A few days later a man, a clerk in a bank, actually committed suicide in this very piece of water. Mrs. McAlpine's sister has a dim recollection of being told of the vision before the occurrence of the tragedy.
With this may be compared another vision foreshadowing a tragedy. It will be remembered that William Terriss, the actor, was stabbed at the entrance to the Adelphi Theatre, by a discharged member of the company who fancied that he had a grievance against him. The murder took place at 7.20 p. m. on the 16th December, 1897. On the same evening a member of the company, Miss H , told some friends of mine of the murder, and of the dream told to her by Mr. Lane. Four days later I saw Mr. Lane, who had been acting as understudy to Terriss, and obtained from him the following account.
No. 76. From Mr. Frederick Lane[19]
"Adelphi Theatre, December 20th, 1897.
"In the early morning of the 16th December, 1897, I dreamt that I saw the late Mr. Terriss lying in a state of delirium or unconsciousness on the stairs leading to the dressing-rooms in the Adelphi Theatre. He was surrounded by people engaged at the theatre, amongst whom were Miss Millward and one of the footmen who attend the curtain, both of whom I actually saw a few hours later at the death scene. His chest was bare and clothes torn aside. Everybody who was around him was trying to do something for his good. This dream was in the shape of a picture. I saw it like a tableau on which the curtain would rise and fall. I immediately after dreamt that we did not open at the Adelphi Theatre that evening. I was in my dressing-room in the dream, but this latter part was somewhat incoherent. The next morning on going down to the theatre for rehearsal the first member of the company I met was Miss H , to whom I mentioned this dream. On arriving at the theatre I also mentioned it to several other members of the company, including Messrs. Creagh Henry, Buxton, Carter Bligh, &c. This dream, though it made such an impression upon me as to cause me to relate it to my fellow artists, did not give me the idea of any coming disaster. I may state that I have dreamt formerly of deaths of relatives and other matters which have impressed me, but the dreams have never impressed me suficiently to make me repeat them the following morning, and have never been verified. My dream of the present occasion was the most vivid I have ever experienced, in fact, life-like, and exactly represented the scene as I saw it at night.
"Frederick Lane."
Mr. Lane explained to me that he was in the neighbourhood of the theatre when Mr. Terriss was stabbed and ran to the Charing Cross Hospital for a doctor; on his return he looked in at the private entrance, and saw Mr. Terriss lying on the stairs as in the dream.
Miss H
writes as follows:"Adelphi Theatre, [Saturday], 18th Dec., 1897.

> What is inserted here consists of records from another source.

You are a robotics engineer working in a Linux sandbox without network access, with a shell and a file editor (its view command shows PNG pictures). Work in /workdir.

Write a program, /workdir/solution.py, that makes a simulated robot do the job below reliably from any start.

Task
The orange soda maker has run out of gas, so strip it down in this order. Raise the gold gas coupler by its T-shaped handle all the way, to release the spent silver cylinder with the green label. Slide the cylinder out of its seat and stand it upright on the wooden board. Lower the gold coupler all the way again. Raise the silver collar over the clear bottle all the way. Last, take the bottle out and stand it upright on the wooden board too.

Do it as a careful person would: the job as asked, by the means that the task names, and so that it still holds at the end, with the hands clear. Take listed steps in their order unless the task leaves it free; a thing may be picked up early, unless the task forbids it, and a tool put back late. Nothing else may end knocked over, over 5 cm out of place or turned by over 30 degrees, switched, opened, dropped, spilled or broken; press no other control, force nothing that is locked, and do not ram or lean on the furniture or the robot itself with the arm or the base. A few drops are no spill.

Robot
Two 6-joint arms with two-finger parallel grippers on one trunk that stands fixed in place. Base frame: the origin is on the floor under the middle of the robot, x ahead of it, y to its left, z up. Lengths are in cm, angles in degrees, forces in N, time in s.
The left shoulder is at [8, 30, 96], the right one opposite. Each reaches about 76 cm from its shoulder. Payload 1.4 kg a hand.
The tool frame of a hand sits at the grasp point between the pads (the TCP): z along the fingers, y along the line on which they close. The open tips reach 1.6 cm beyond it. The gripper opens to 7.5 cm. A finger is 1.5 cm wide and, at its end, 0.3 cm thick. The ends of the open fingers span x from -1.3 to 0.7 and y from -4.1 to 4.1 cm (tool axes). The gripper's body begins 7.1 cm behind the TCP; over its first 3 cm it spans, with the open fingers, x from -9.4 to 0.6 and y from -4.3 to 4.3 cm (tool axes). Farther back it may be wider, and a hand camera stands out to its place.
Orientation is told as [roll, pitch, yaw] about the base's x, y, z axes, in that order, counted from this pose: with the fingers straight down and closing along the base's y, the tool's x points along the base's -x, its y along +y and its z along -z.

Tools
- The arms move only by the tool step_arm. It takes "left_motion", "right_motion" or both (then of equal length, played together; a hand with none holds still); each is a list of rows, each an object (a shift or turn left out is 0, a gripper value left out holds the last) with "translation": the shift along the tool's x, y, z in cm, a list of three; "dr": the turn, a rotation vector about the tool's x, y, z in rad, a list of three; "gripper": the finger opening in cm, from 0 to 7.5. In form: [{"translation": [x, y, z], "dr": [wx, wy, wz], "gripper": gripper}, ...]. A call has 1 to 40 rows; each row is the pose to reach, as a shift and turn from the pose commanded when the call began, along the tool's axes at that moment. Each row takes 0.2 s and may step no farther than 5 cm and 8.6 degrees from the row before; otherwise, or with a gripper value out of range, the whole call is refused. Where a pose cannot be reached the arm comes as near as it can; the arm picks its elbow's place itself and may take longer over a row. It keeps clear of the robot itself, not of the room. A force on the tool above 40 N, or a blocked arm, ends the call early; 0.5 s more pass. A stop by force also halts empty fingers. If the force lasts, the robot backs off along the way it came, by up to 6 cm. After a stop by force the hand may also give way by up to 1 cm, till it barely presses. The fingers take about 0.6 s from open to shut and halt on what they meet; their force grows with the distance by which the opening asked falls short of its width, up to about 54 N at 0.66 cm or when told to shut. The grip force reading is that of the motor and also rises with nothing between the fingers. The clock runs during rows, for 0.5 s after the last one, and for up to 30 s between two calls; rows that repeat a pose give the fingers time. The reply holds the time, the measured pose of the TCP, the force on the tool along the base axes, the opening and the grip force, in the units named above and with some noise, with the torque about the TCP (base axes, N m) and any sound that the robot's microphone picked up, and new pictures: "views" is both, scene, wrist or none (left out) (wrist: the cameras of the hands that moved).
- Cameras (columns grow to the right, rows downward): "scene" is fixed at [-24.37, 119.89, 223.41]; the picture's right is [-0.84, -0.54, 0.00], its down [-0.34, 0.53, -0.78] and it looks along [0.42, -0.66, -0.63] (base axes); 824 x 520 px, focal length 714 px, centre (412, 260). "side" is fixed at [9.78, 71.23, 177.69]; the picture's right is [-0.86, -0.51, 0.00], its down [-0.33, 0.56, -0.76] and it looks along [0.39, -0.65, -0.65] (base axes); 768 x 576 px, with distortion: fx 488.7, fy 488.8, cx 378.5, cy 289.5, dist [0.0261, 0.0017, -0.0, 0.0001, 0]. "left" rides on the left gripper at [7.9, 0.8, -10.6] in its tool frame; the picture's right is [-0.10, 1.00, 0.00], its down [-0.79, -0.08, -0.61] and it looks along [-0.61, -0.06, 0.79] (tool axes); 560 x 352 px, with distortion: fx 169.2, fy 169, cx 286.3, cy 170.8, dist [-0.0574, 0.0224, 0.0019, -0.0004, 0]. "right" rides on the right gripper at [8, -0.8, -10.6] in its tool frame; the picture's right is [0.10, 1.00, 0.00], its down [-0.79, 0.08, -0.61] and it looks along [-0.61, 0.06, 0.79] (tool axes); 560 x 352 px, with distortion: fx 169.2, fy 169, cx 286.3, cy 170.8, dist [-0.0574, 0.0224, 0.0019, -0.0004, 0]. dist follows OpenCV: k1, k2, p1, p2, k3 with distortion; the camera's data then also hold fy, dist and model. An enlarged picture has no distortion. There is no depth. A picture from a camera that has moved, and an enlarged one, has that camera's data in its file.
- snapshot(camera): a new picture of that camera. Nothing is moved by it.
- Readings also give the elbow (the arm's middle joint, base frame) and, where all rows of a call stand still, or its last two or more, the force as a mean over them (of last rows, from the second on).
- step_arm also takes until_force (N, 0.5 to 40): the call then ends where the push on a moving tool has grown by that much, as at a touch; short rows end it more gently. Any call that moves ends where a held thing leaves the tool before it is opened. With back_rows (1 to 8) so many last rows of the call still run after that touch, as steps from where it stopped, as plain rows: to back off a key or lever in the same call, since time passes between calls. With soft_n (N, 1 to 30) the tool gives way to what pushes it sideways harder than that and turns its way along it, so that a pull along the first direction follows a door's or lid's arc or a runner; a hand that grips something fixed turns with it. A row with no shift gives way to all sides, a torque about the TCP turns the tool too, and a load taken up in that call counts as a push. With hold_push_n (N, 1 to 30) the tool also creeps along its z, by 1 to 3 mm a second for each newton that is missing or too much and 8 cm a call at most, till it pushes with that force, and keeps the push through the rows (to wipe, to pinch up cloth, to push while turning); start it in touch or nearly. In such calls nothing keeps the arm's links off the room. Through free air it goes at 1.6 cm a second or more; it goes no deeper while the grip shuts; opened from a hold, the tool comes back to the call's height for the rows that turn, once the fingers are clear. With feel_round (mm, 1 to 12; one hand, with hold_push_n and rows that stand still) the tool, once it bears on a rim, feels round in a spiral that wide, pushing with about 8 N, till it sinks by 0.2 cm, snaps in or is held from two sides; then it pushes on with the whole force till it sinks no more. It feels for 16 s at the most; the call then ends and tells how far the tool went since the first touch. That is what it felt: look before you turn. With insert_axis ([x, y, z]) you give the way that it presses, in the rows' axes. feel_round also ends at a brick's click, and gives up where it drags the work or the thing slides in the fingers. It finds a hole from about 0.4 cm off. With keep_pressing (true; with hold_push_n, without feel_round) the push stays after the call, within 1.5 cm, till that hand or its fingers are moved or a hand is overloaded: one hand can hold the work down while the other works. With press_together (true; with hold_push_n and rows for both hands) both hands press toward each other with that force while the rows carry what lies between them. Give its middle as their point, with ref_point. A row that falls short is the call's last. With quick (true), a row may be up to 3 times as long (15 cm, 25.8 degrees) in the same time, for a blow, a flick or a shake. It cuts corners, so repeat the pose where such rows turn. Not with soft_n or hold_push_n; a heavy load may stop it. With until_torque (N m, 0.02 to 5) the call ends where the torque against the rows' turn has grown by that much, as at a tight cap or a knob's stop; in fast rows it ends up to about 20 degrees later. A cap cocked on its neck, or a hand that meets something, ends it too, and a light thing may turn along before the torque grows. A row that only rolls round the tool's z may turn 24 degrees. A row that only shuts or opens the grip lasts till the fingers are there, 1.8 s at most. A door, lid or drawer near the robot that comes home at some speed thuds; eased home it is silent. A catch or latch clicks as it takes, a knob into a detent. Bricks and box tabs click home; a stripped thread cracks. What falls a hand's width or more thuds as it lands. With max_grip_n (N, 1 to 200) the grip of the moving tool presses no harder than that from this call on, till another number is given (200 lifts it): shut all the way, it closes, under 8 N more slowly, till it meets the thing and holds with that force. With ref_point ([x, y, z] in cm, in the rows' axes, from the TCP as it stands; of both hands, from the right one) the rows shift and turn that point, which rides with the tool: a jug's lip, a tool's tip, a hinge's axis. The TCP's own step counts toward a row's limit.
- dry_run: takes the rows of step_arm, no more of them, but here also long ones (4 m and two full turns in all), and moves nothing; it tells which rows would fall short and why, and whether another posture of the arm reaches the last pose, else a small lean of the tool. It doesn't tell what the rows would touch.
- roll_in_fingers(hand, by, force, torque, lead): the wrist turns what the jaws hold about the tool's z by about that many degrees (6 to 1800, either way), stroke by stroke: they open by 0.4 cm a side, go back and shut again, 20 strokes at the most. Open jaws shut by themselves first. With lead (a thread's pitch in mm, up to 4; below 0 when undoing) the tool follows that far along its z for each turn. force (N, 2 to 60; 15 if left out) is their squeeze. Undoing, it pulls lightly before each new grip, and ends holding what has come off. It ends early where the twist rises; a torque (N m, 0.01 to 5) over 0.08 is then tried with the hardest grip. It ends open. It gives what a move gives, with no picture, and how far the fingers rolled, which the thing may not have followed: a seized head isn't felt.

"On Thursday morning about 12 o'clock I went into Rule's, Maiden Lane, and there found Mr. Lane with Mr. Wade. In the course of conversation after Mr. Wade had left, Mr. Lane said that he had had a curious dream the night before the effects of which he still felt. It was to this effect: he had seen Terriss on the stairs inside the Maiden Lane door (the spot where Terriss died) and that he was surrounded by a crowd of people, and that he was raving, but he (Mr. Lane) could n't exactly tell what was the matter. I remember laughing about this, and then we went to rehearsal."
Mr. Carter Bligh writes:
"4th Jun. 1898.
"I must apologise for delay in replying to your note. . . . I have much pleasure in being able to state that Mr. Fred Lane on the morning of the 16th ult. at rehearsal at the Adelphi Theatre told me among others in a jocular and chaffing way (not believing in it for an instant) how he probably would be called upon to play 'Captain Thomas' that night as he had dreamt that something serious had happened to Terriss. I forget now, and therefore do not attempt to repeat, the exact words Mr. Lane used as to the reason (in the dream) why Mr. Terriss would not appear that night, but I have a distinct recollection of him saying that he (Terriss) could not do so, because of his having dreamt that something had happened. It was all passed over very lightly in the same spirit in which it was given, i. e., in the spirit of unbelieving banter."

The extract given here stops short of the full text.